As a firefighter, I needed to keep my head clear and disassociate myself from the emotion of the situation in order to remain focused, helpful and effective in retrieving what remained of his son.

As a father, I wanted to cry with him. I also wanted to hop into my engine and go home to my own children, wake them from their sleep and enfold them into my arms, squeezing them until my arms emptied of strength. The fact that I still had that option made me feel both deeply grateful and numbingly sad. The man refused to leave his son’s side next to the wreckage as he wept, his tears falling into the running creek water and mingling with the red, swirling eddies. I had momentary flashes of seeing each of my own children there, and the agony I would feel. I fought those thoughts by purposefully biting my lip to the point of bleeding — anything to keep me from going to that place.

As a columnist, it’s my job to be funny.
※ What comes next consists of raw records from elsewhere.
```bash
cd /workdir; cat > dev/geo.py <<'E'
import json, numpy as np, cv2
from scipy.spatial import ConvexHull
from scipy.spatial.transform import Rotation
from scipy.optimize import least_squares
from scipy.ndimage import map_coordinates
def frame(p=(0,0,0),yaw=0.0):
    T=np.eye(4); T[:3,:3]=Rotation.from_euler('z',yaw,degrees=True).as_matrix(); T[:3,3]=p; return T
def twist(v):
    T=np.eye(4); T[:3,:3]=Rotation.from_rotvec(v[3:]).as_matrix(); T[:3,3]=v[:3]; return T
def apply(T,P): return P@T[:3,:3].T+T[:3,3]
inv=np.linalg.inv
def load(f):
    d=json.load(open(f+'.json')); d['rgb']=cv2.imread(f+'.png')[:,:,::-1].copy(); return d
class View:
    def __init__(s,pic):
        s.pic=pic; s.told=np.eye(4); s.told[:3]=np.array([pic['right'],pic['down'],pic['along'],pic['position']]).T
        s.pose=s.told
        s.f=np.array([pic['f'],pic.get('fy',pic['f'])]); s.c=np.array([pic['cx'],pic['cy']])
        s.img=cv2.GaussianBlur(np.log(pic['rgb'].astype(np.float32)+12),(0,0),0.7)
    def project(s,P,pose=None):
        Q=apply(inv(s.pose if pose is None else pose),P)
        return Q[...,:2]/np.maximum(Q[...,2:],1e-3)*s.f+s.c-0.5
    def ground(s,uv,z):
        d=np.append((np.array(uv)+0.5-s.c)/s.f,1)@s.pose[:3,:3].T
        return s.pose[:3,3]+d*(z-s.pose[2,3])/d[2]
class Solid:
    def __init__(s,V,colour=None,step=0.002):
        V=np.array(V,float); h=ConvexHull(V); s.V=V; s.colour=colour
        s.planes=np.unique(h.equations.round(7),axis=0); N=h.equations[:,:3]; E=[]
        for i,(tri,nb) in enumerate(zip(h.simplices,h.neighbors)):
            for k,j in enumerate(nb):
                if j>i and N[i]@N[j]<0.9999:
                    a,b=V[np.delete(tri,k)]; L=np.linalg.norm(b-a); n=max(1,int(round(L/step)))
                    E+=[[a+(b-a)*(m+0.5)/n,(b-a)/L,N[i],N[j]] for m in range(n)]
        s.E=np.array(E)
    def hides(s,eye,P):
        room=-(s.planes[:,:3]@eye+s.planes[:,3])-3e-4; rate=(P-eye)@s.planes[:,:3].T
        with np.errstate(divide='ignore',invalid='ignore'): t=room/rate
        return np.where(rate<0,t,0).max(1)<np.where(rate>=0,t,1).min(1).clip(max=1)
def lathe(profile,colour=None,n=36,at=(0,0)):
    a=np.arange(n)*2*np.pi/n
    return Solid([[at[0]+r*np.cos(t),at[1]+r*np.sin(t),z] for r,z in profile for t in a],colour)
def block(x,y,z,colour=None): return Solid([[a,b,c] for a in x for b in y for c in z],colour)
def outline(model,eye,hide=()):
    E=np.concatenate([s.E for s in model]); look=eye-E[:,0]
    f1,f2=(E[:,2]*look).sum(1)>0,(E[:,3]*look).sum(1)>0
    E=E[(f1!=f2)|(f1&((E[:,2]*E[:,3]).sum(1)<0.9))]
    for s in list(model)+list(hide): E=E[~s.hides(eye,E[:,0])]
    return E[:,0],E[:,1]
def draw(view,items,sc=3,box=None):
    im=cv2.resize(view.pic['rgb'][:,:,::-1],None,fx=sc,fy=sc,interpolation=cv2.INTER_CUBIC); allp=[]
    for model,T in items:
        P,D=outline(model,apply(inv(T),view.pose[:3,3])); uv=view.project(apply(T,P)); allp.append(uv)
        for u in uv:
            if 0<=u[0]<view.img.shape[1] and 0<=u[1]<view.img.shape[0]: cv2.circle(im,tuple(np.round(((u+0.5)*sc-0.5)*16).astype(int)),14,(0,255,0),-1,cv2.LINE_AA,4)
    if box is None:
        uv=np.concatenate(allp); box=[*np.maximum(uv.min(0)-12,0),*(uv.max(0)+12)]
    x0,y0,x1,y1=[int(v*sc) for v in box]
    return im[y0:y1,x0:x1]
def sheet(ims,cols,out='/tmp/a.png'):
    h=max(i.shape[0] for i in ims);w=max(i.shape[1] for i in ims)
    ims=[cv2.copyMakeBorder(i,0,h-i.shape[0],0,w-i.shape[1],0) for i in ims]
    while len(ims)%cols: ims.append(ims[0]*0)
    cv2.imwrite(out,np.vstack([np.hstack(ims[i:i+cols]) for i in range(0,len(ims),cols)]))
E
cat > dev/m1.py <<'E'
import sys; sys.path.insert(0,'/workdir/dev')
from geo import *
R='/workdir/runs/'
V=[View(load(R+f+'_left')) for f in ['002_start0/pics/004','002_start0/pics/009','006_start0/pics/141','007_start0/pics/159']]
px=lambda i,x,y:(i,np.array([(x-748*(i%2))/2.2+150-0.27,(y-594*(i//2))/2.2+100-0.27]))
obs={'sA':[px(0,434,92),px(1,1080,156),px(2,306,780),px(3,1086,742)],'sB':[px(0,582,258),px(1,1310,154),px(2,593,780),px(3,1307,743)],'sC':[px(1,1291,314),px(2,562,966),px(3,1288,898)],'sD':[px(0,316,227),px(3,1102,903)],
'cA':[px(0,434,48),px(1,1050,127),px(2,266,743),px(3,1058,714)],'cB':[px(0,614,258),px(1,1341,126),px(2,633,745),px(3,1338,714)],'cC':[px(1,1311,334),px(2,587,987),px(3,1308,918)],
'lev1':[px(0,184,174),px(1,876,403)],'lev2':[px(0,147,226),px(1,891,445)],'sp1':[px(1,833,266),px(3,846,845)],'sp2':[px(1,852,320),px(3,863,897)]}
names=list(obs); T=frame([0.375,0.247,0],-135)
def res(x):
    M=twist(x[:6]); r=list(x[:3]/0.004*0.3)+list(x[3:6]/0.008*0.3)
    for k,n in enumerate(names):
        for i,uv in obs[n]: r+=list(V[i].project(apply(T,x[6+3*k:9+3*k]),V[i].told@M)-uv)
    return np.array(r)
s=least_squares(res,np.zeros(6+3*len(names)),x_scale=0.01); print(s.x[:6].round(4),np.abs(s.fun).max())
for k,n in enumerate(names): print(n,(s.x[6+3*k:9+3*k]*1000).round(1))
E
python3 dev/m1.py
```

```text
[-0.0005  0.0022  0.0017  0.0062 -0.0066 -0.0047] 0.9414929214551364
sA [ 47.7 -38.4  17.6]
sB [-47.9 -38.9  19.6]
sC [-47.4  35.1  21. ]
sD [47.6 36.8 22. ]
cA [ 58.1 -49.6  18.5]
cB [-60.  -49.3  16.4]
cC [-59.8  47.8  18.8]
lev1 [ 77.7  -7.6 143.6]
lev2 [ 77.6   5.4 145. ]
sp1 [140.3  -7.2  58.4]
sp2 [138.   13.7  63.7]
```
So after a quick shower, giving long hugs to each of our kids, and an impromptu plead for each of them to always, ALWAYS wear their seat belt, I left for work as they exchanged confused glances. At 8:30 a.m., I wiped my eyes and went to work.

As a blogger, this is the place where my two worlds occasionally collide. Thank you for standing by me as I sift through the pieces. I promise I’ll fit them back together before the day is out.

It’s what I do.

Some days are just easier than others…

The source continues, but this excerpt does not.